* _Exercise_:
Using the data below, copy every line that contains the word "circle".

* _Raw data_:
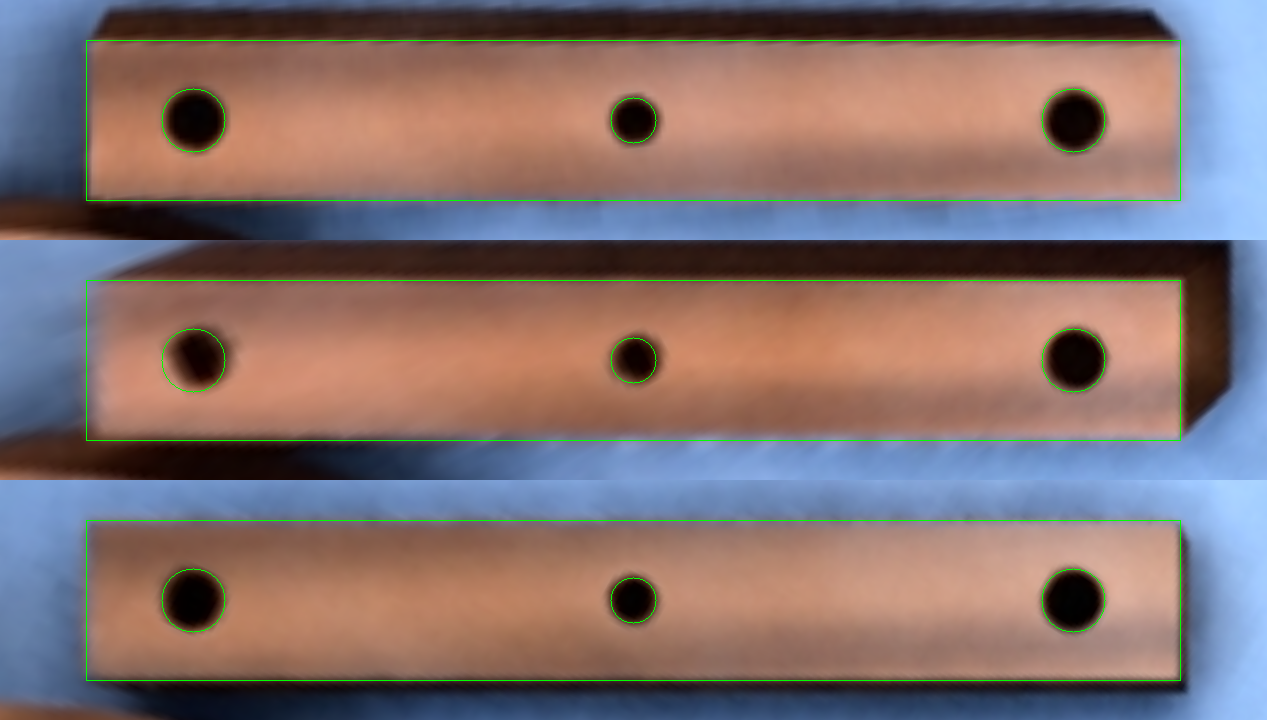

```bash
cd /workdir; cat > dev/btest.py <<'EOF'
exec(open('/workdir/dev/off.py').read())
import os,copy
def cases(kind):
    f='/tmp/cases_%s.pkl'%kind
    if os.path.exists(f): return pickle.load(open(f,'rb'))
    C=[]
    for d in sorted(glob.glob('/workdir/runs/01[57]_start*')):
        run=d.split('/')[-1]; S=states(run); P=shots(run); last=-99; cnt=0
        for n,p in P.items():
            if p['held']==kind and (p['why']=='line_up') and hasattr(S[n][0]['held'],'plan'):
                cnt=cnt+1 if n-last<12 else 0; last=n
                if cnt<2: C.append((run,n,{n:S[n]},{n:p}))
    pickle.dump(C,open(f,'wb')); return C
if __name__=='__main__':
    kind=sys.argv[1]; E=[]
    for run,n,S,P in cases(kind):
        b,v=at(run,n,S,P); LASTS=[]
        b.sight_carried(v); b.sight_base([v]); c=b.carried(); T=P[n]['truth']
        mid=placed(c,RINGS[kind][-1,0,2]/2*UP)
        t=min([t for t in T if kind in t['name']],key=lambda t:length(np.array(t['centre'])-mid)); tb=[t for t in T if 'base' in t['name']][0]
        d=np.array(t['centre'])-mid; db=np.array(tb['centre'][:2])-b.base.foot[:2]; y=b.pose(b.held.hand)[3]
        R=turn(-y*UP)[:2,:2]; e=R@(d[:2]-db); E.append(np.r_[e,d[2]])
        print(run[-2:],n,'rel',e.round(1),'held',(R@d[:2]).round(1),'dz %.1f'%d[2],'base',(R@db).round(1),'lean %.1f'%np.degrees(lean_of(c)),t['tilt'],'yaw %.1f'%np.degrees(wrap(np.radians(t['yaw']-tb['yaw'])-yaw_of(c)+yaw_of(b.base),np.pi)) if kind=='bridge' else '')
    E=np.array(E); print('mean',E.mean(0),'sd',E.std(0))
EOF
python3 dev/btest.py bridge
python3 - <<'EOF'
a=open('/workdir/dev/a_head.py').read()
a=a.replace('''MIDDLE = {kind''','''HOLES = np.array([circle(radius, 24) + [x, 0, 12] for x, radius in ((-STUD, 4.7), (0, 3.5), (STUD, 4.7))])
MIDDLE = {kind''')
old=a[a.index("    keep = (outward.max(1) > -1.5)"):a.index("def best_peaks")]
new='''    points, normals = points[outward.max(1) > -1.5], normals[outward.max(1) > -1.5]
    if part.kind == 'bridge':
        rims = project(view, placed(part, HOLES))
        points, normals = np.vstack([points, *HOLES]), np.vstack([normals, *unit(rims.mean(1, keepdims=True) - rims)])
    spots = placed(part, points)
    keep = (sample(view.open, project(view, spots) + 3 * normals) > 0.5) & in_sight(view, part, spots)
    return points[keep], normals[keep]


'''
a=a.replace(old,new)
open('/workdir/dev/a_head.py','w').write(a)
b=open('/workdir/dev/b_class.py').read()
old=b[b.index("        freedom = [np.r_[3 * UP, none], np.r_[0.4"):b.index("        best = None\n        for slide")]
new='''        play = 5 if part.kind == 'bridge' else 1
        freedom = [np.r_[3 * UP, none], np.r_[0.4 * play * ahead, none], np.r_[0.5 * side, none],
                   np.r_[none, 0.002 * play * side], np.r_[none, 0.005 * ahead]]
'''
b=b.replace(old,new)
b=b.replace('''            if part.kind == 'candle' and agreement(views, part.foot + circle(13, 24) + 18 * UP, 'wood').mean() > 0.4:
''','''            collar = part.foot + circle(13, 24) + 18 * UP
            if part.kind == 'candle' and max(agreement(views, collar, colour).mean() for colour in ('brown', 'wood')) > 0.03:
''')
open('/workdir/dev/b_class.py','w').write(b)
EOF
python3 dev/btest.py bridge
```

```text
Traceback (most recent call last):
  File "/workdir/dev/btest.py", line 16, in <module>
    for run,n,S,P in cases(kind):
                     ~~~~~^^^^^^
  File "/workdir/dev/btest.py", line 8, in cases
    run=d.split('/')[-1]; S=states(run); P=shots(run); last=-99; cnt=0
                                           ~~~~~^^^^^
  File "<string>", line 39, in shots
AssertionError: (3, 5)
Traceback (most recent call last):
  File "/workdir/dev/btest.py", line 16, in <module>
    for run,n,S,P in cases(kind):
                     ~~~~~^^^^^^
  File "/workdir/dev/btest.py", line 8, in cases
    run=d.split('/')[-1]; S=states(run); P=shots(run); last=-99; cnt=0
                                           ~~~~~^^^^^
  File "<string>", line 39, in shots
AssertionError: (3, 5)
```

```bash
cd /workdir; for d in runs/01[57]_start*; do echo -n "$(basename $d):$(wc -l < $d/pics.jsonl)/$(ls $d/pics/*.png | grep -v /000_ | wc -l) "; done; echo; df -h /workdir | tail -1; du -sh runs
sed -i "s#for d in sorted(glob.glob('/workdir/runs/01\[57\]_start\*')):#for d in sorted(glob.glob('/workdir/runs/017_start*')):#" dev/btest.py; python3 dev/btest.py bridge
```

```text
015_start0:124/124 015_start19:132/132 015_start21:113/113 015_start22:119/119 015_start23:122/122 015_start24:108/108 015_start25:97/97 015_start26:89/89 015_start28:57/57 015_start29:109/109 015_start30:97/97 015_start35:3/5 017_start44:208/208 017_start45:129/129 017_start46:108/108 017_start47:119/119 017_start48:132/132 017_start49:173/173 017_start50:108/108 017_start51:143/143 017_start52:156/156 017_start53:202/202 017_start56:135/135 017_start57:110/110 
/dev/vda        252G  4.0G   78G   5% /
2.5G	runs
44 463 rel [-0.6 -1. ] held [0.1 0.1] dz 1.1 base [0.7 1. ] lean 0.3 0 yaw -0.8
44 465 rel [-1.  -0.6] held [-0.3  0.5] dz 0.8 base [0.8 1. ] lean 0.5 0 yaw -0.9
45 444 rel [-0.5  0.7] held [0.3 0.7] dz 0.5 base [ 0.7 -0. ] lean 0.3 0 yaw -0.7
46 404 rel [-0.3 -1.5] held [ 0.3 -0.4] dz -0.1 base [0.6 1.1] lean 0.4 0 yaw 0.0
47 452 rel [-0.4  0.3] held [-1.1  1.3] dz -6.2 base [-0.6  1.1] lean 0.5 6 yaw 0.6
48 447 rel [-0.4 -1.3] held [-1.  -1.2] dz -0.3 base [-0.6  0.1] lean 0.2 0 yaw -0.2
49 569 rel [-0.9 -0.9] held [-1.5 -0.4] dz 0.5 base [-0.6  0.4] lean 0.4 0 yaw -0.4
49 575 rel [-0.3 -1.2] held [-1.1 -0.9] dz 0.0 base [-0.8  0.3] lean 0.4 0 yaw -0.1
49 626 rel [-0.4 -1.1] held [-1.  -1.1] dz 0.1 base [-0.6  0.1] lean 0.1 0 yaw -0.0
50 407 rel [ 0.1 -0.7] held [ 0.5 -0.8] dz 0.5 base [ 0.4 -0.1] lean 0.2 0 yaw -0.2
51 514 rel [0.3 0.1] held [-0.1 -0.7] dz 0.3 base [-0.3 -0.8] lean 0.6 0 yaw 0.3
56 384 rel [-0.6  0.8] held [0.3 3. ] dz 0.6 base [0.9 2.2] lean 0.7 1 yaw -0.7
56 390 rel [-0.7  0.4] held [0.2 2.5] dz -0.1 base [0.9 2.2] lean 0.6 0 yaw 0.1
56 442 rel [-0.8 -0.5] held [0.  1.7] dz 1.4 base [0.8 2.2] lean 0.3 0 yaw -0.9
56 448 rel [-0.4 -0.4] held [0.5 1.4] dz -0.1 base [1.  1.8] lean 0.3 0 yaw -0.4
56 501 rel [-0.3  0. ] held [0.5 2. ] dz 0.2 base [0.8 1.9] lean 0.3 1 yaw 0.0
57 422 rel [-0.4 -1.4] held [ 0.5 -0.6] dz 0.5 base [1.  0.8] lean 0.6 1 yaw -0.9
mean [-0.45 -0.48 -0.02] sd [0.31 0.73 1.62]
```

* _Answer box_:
a=a.replace('''MIDDLE = {kind''','''HOLES = np.array([circle(radius, 24) + [x, 0, 12] for x, radius in ((-STUD, 4.7), (0, 3.5), (STUD, 4.7))])
b=b.replace('''            if part.kind == 'candle' and agreement(views, part.foot + circle(13, 24) + 18 * UP, 'wood').mean() > 0.4:
''','''            collar = part.foot + circle(13, 24) + 18 * UP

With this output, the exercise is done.